И терпеть она не могла, когда я держал себя с ней как барин. Она чувствовала, что у меня это выходит неестественно, что мне это не идет, и выражала свое чувство так: «Не к лицу вам своевольничать». У меня хватило бы мужества уехать только туда, где я был бы ближе к герцогине Германтской. Это было осуществимо. Разве, в самом деле, я не оказался бы ближе к герцогине Германтской, чем по утрам на улице, одинокий, униженный, сознающий, что ни одно слово из тех, какое мне хотелось сказать ей, до нее не дойдет во время моих прогулок, вернее – топтанья на месте, которое могло длиться до бесконечности и ни на шаг не продвинуть меня вперед – ближе к ней, если б я уехал за много миль, но к ее знакомому, чья требовательность к людям была бы ей известна, который ценил бы меня, который мог бы поговорить с ней обо мне, который, быть может, и не добился бы от нее чаемого мною, но, по крайней мере, сказал бы ей об этом, к человеку, благодаря которому, во всяком случае, – единственно потому, что я потолковал бы с ним, возьмется ли он что-нибудь передать ей от меня, – я придал бы моим уединенным и безмолвным мечтам новую форму, разговорную, деятельную, которая показалась бы мне сдвигом, почти свершением? Стать сопричастником таинственной жизни «Германта», – а ведь «Германт» – это она, – постоянного предмета моих мечтаний, сопричастником даже не непосредственным, а как бы при помощи рычага приведя в движение человека, имеющего доступ к герцогине на ее вечера, подолгу беседующего с ней, – разве это не общение, правда, более отдаленное, но зато более действенное, чем ежеутреннее любование ею на улице?
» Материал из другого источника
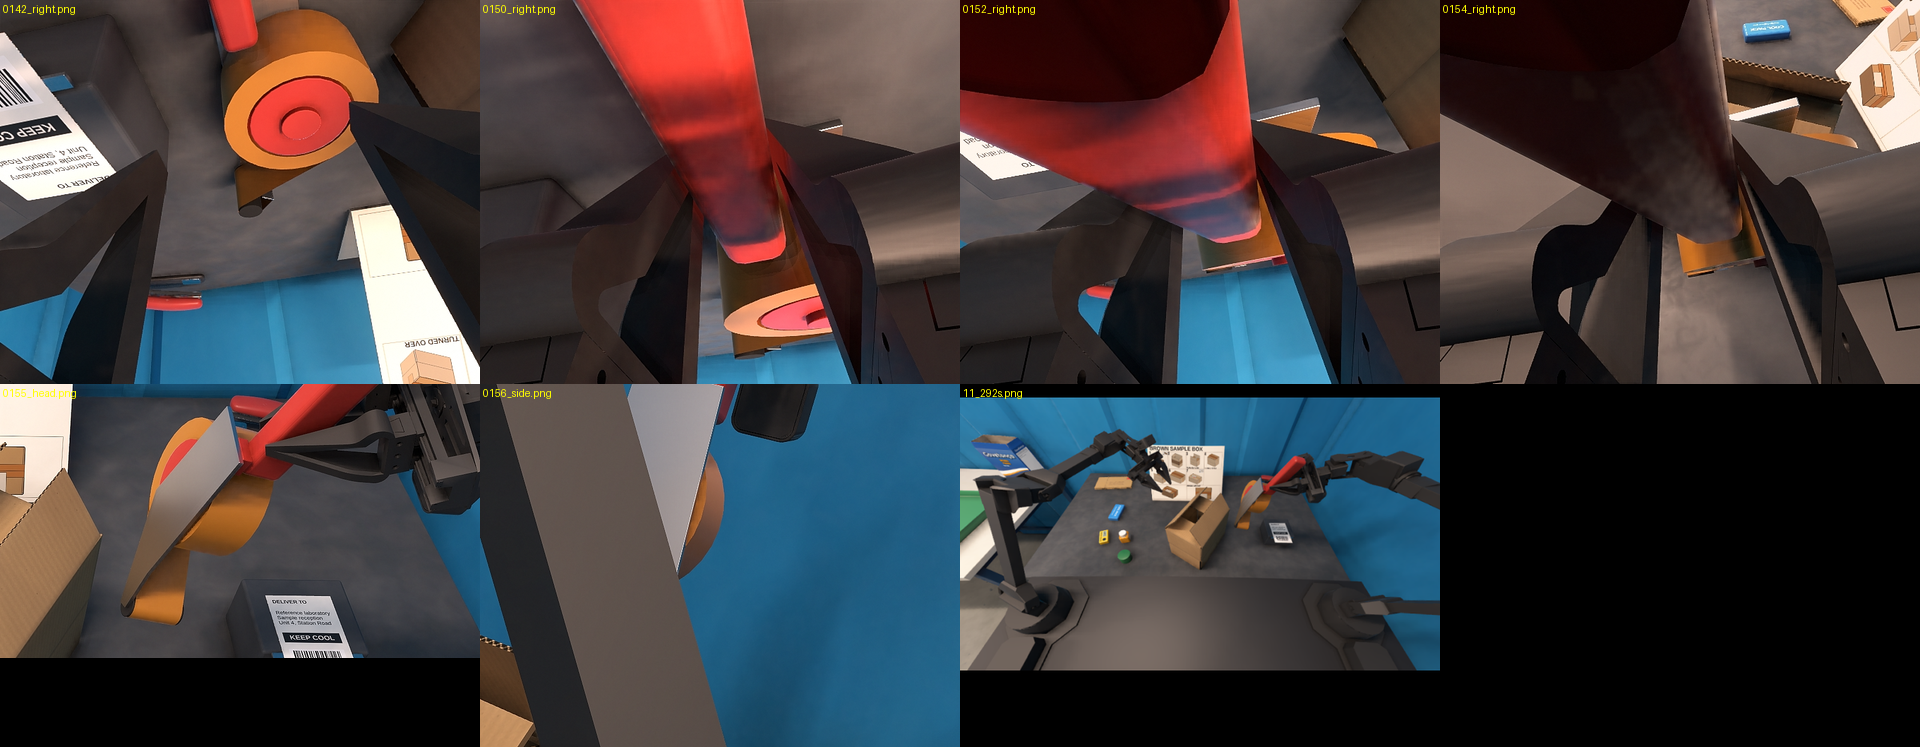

Дружеские чувства Сен-Лу ко мне и его восхищение мною казались мне незаслуженными и до поры до времени оставляли меня равнодушным. Теперь я вдруг оценил его отношение ко мне, я подумал, что хорошо было бы, если б он завел об этом разговор с герцогиней Германтской, у меня хватило бы духу обратиться к нему с такой просьбой. Ведь когда мы влюблены, нам хочется, чтобы любимая женщина знала, что мы обладаем небольшими ценностями, о которых никому ничего не известно, – это свойство всех обиженных судьбой и всех надоедливых людей. Мы страдаем оттого, что она о них не подозревает, и пытаемся утешиться, убеждая себя, что именно потому, что эти ценности не видны, она, быть может, присоединяет к сложившемуся у нее представлению о нас наши никому неведомые преимущества перед другими людьми.
Сен-Лу все никак не мог приехать в Париж – то ли потому, что, как он писал, его удерживал долг службы, то ли – что вернее – из-за тяжелых переживаний, связанных с его любовницей, с которой он уже два раза чуть-чуть не порвал. Он часто писал мне о том, какое большое удовольствие доставил бы я ему, если б приехал в город, где стоял его гарнизон и название которого так обрадовало меня на третий день после его отъезда из Бальбека, когда я прочел название города на конверте первого письма от моего друга. Это расположенный не так далеко от Бальбека, как может показаться из-за разделяющей их совершенно ровной местности, один из аристократических и военных городков, стоящих среди широкого поля, где в жаркие дни так часто колышется вдали что-то вроде марева, но только прерывисто звучащего, которое, – так тополевая завеса своими изгибами вырисовывает течение невидимой реки, – выдает перемещения полка на занятиях, что самый воздух улиц, бульваров и площадей в конце концов приобрел воинственно-музыкальную ритмичность, и даже грубое тарахтенье повозки или трамвая подхватывается там невнятными звуками рожка, без конца отдающимися в слухе, бредящем тишиной. Городок был так близко от Парижа, что я мог в тот же день сесть в скорый поезд, вернуться к матери и бабушке и лечь на свою постель. Как только я это сообразил, мне до боли захотелось поехать туда, и у меня не хватило духу принять решение не оставаться в городке и вернуться в Париж; равным образом не хватило у меня духу воспретить носильщику нести мой чемодан до извозчика и не плестись за ним с видом беспомощного пассажира, который смотрит за своими вещами и которого бабушка не ждет; не сесть в экипаж с непринужденностью человека, который перестал думать о том, чего ему хочется, и у которого такой вид, как будто он знает, чего ему хочется, и не дать извозчику адрес кавалерийских казарм. Я рассчитывал, что Сен-Лу, чтобы мне не так тоскливо было на первых порах в незнакомом городе, придет сегодня ночевать ко мне в гостиницу. Вестовой пошел его разыскивать, а я остался ждать у ворот казармы, перед этим огромным кораблем, где гудел ноябрьский ветер и откуда ежеминутно, так как было шесть часов вечера, выходили по двое люди, пошатываясь, словно они сходили на сушу в какой-нибудь экзотической гавани, к которой их корабль на короткое время пристал.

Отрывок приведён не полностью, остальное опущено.